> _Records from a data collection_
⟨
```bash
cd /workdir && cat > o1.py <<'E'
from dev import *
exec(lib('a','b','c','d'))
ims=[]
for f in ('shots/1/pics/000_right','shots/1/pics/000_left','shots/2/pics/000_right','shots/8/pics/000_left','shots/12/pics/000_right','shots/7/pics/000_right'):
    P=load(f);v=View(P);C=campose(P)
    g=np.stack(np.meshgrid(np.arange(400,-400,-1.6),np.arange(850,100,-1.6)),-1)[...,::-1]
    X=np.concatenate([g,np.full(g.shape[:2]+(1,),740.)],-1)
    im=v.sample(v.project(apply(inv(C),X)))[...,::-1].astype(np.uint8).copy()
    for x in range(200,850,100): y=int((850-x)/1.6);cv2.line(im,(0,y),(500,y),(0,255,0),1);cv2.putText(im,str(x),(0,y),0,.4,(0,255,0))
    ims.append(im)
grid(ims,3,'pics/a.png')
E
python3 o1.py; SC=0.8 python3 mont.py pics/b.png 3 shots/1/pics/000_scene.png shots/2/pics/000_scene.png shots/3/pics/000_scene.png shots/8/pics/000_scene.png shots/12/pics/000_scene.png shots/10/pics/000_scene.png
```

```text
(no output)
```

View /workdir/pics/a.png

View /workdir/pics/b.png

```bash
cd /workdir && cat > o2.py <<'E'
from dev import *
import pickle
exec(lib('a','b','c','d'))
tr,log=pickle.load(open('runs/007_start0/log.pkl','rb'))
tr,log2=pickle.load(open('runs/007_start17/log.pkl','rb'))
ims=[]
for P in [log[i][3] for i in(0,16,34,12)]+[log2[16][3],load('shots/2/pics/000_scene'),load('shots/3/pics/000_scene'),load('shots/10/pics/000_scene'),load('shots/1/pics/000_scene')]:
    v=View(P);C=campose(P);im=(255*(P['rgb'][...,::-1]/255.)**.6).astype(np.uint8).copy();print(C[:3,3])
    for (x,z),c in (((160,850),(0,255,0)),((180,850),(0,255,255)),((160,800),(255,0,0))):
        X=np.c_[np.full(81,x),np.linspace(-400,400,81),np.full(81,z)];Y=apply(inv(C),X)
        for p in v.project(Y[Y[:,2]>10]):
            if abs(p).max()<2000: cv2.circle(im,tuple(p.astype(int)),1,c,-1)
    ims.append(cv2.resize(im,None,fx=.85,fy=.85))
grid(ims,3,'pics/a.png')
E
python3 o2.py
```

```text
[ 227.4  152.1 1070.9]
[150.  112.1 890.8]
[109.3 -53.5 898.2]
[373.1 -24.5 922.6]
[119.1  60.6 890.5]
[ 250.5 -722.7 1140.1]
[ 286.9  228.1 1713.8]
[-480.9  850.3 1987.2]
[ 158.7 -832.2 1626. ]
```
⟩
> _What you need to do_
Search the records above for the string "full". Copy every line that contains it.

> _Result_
    X=np.concatenate([g,np.full(g.shape[:2]+(1,),740.)],-1)
        X=np.c_[np.full(81,x),np.linspace(-400,400,81),np.full(81,z)];Y=apply(inv(C),X)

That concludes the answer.